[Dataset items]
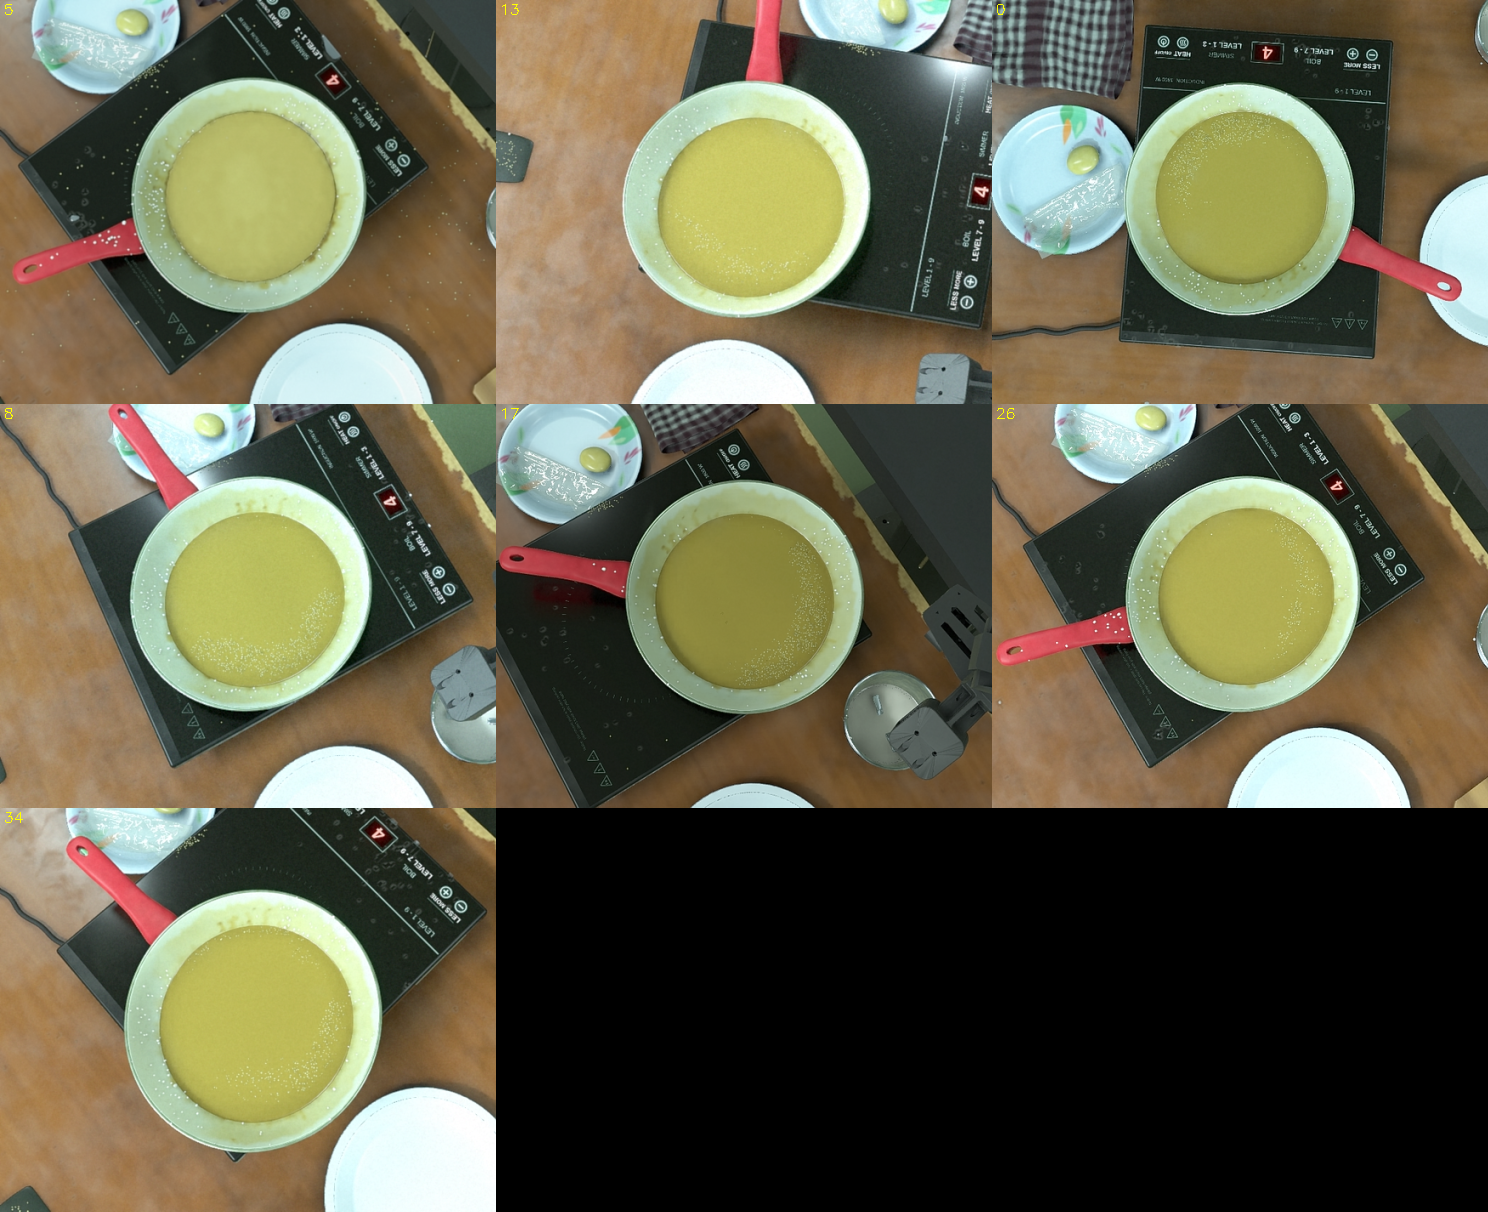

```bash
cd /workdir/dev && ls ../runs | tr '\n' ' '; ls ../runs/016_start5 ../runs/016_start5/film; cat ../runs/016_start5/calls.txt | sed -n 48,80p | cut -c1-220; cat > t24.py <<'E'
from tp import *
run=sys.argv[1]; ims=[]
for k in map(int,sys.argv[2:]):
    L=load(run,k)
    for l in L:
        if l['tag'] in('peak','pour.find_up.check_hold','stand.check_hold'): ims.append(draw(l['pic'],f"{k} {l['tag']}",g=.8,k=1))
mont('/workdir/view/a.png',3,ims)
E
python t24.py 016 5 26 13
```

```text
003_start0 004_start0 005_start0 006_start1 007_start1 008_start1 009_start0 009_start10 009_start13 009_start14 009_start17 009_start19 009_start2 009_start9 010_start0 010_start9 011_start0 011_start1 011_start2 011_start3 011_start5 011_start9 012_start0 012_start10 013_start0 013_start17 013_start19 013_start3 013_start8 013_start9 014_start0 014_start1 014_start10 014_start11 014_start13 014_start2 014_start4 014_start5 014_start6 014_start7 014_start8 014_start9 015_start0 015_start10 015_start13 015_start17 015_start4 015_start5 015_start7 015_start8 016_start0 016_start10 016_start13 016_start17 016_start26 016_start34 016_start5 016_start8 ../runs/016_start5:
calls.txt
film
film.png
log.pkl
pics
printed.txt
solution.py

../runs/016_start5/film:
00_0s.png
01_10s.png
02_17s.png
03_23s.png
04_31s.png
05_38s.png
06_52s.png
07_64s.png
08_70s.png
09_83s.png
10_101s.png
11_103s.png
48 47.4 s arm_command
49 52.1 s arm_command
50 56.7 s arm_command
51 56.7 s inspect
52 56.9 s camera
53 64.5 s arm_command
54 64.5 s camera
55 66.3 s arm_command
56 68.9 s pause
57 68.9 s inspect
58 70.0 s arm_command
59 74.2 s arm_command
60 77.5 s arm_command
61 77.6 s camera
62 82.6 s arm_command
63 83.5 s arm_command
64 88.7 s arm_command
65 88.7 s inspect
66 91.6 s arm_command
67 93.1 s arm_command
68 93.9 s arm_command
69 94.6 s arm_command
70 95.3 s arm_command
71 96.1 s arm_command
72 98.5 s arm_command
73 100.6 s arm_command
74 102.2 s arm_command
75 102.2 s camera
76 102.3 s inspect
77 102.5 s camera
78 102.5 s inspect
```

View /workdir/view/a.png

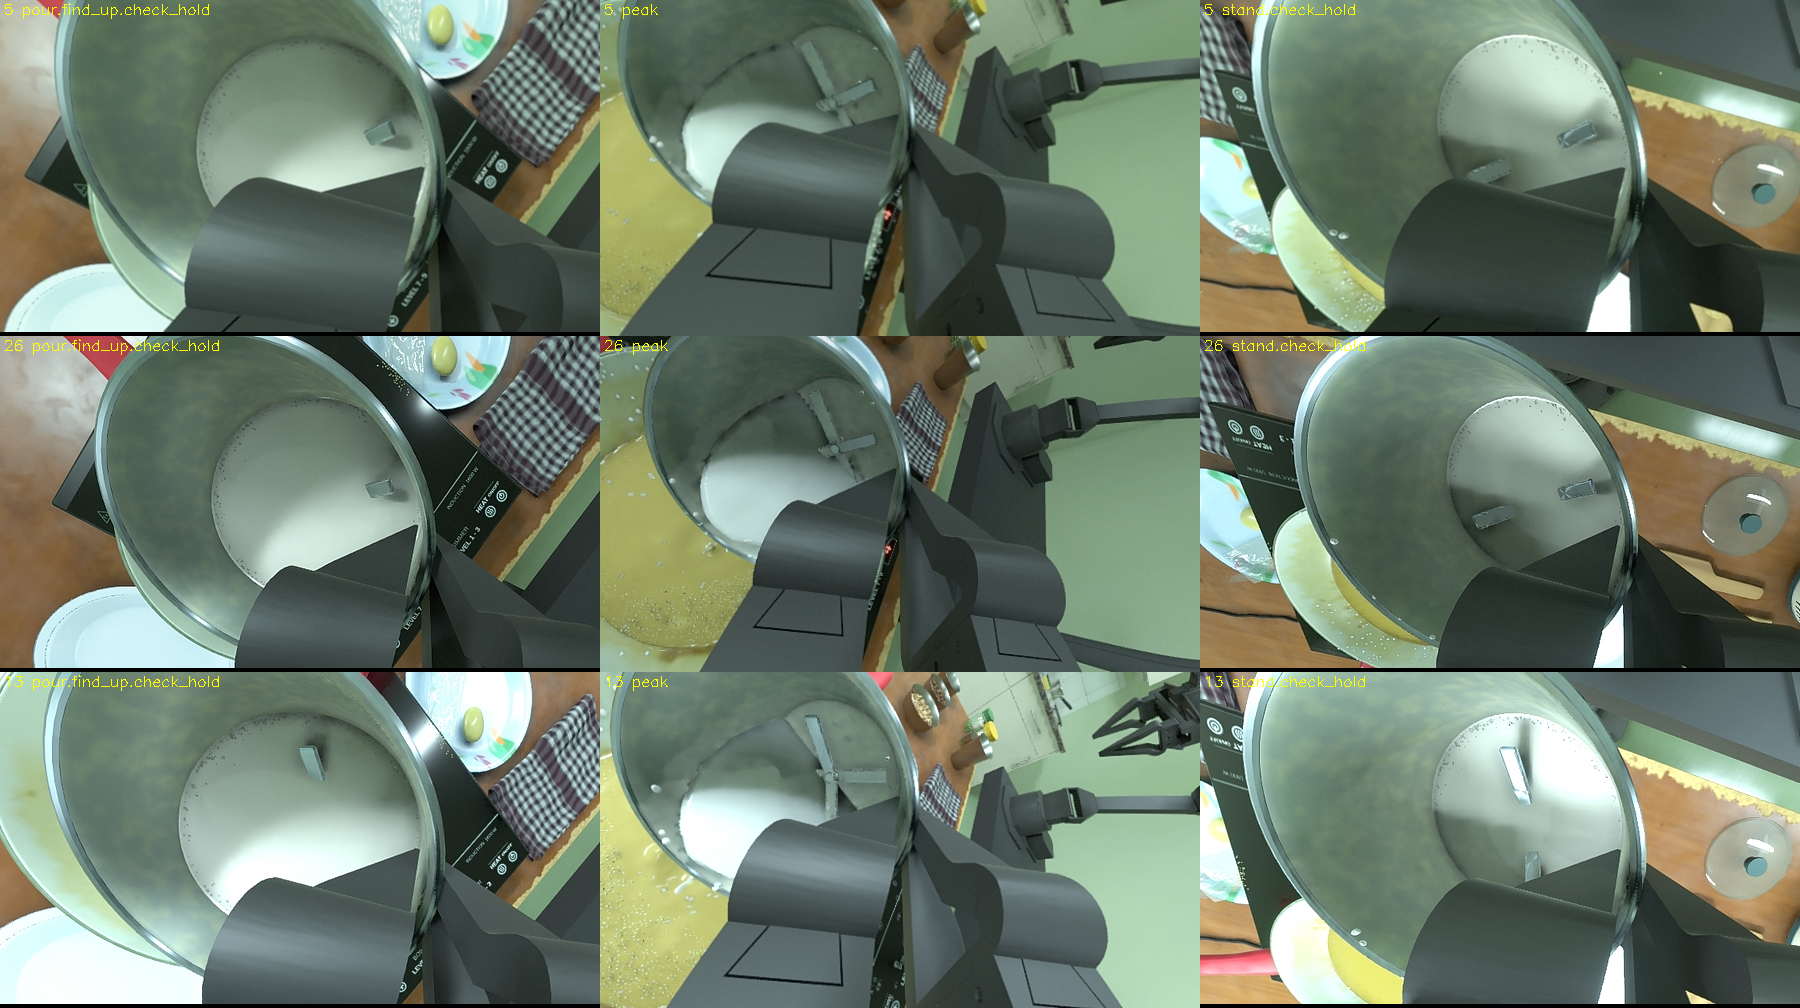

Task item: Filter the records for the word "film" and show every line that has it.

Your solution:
cd /workdir/dev && ls ../runs | tr '\n' ' '; ls ../runs/016_start5 ../runs/016_start5/film; cat ../runs/016_start5/calls.txt | sed -n 48,80p | cut -c1-220; cat > t24.py <<'E'
film
film.png
../runs/016_start5/film:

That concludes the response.